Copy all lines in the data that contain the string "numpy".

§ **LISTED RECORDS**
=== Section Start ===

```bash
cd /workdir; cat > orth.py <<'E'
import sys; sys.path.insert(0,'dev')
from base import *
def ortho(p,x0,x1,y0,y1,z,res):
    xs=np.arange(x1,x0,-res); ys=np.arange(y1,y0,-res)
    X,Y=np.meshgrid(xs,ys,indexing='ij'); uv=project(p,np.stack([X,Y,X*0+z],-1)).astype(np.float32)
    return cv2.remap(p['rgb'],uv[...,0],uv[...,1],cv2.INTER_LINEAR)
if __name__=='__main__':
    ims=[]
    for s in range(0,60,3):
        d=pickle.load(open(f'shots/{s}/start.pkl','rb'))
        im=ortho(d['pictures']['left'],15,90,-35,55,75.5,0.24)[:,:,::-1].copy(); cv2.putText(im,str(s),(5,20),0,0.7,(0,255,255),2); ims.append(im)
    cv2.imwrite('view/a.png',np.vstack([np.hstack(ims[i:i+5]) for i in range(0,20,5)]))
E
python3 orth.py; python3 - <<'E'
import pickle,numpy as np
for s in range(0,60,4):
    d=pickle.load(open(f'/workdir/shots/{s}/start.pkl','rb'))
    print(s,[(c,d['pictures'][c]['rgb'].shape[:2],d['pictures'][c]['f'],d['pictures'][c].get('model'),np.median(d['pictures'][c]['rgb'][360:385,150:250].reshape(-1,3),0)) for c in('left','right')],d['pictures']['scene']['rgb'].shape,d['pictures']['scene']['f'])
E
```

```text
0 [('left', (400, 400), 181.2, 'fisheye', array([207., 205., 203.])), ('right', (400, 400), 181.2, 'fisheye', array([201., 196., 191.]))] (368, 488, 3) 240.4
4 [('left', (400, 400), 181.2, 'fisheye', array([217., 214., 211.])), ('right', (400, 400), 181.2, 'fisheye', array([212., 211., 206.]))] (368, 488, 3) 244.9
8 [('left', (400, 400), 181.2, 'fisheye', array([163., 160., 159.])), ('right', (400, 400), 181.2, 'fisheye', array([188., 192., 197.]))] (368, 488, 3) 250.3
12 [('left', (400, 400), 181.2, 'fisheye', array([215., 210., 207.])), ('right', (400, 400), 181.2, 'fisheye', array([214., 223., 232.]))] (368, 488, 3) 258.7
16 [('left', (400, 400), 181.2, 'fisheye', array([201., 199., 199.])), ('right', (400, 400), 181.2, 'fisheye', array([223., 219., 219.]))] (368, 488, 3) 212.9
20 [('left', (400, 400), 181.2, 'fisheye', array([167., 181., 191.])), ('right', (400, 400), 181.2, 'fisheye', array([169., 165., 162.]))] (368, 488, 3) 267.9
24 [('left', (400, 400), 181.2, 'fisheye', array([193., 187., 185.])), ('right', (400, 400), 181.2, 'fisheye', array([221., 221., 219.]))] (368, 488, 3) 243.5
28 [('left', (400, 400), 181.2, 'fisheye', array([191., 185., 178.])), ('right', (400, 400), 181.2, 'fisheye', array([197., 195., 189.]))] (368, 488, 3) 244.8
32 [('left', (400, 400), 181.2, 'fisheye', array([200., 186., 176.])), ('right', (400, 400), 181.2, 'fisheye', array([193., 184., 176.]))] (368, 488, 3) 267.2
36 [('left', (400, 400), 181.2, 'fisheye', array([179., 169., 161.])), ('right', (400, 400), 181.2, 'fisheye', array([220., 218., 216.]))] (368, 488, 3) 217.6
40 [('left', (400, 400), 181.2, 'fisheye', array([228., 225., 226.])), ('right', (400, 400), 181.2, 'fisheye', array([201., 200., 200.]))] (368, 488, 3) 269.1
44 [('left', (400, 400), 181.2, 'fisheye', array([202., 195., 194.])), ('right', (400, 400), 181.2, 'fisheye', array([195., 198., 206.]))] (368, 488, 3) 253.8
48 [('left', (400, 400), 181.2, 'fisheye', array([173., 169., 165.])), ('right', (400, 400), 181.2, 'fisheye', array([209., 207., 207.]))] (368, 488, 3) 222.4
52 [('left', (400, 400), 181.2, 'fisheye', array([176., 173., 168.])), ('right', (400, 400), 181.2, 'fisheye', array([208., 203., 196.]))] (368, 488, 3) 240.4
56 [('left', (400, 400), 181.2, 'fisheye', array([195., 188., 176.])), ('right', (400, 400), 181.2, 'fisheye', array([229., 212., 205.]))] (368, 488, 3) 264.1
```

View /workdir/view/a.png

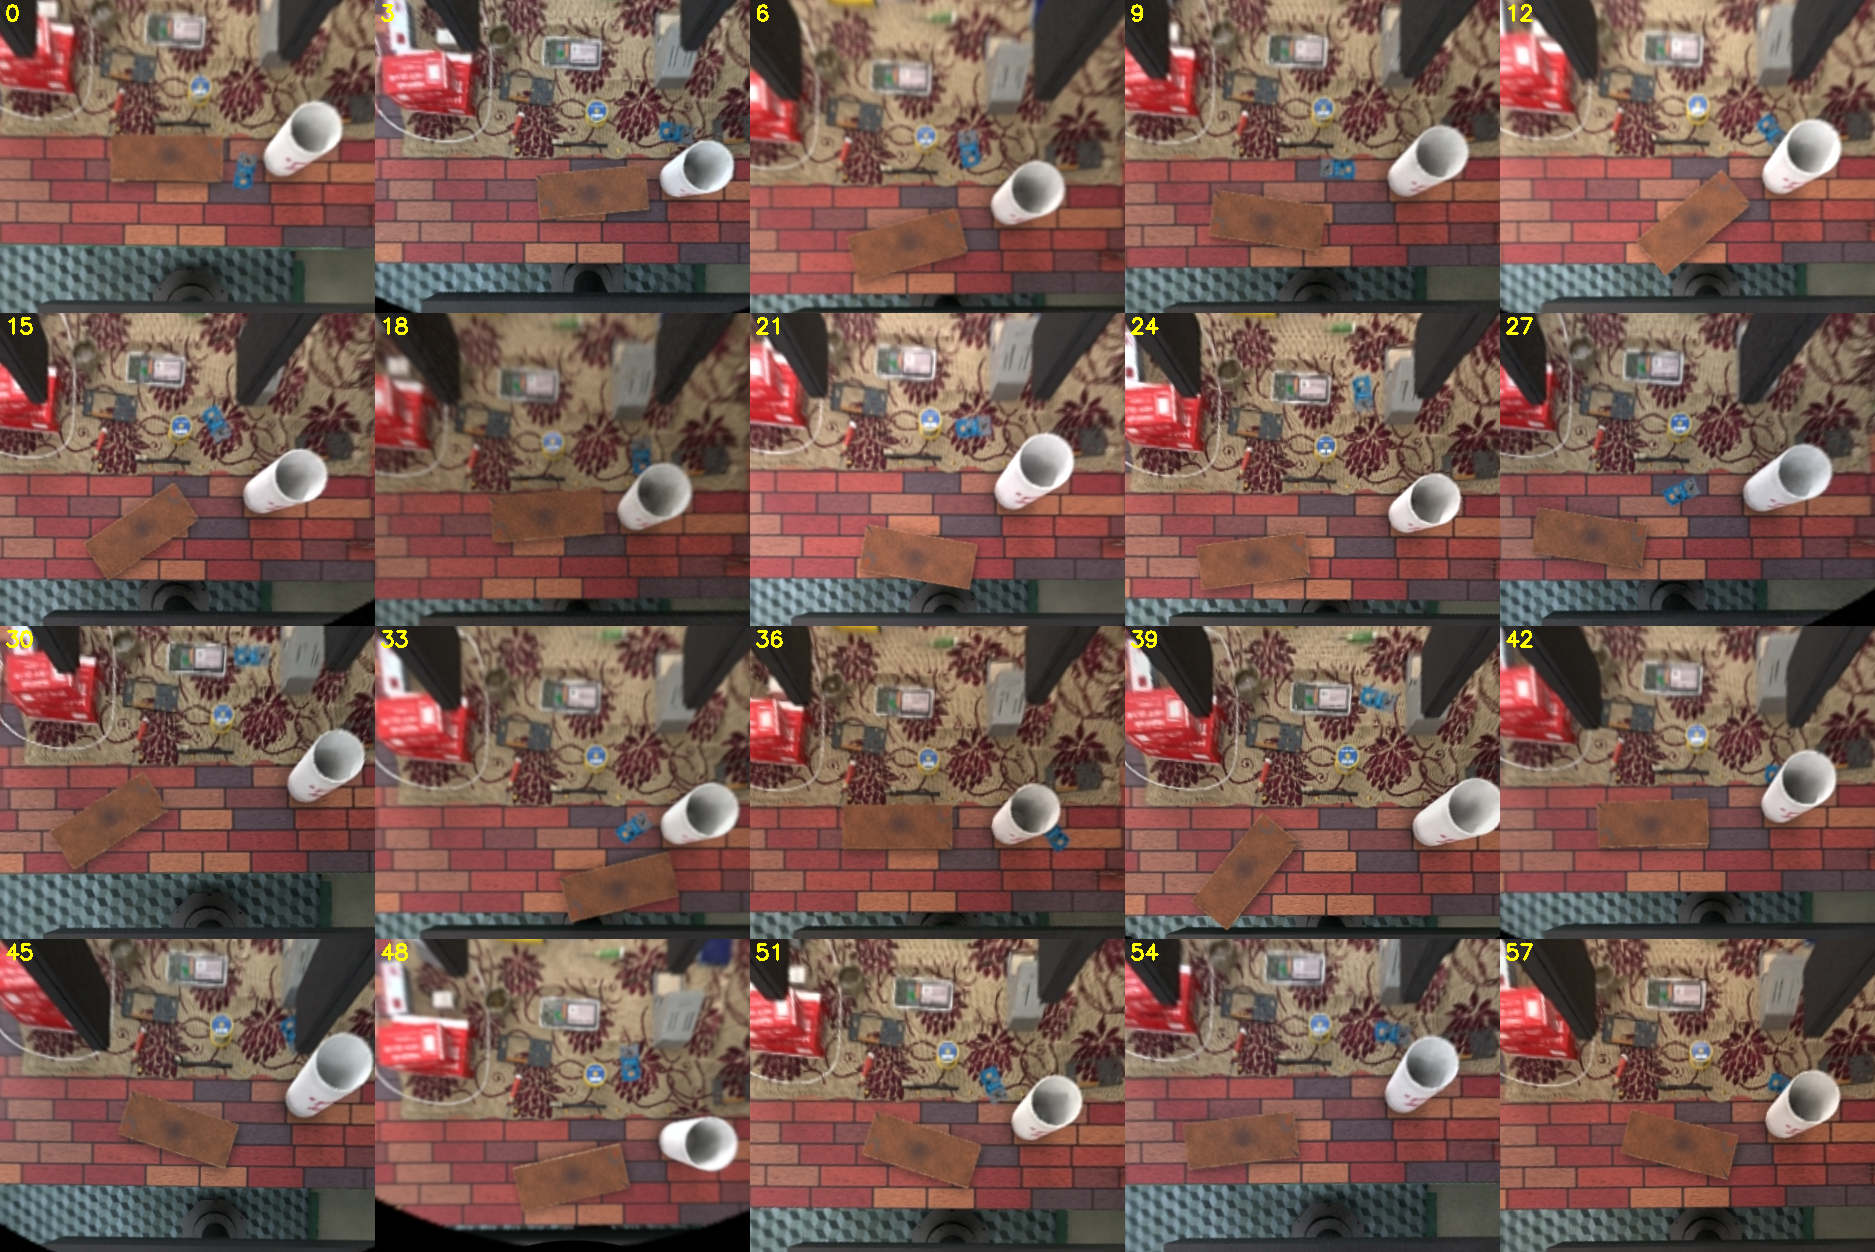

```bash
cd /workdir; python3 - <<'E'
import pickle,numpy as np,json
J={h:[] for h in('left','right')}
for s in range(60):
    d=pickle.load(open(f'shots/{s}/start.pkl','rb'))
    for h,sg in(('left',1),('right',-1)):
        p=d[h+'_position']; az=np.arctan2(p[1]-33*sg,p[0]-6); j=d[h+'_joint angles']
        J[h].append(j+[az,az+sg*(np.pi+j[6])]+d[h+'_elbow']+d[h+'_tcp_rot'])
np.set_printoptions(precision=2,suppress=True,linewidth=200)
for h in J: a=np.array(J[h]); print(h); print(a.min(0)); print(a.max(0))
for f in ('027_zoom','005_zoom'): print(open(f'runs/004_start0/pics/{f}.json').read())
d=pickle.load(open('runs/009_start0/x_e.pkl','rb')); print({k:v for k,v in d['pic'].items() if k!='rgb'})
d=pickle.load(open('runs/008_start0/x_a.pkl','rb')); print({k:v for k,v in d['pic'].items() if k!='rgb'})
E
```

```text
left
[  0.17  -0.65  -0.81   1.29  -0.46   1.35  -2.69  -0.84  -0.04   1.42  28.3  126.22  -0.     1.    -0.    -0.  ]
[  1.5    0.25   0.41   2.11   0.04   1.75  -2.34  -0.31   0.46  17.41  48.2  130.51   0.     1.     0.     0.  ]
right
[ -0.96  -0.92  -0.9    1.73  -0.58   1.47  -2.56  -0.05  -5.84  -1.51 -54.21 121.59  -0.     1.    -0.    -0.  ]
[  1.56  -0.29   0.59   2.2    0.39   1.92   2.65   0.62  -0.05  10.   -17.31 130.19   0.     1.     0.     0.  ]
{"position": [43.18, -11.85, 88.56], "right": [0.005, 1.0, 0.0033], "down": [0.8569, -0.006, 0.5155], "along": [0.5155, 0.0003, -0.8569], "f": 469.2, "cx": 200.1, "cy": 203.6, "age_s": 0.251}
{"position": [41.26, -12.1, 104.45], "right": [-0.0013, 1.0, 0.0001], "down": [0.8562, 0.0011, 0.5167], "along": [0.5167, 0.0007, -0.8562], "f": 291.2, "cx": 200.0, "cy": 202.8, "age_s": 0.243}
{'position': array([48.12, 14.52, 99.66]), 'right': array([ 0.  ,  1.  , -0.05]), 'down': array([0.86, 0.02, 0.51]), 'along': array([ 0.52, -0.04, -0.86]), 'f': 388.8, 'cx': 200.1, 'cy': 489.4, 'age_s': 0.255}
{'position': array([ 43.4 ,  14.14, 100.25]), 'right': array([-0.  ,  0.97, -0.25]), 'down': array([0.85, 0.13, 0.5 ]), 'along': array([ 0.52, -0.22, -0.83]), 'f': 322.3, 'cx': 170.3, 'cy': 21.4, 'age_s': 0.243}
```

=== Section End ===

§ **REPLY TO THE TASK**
import pickle,numpy as np
import pickle,numpy as np,json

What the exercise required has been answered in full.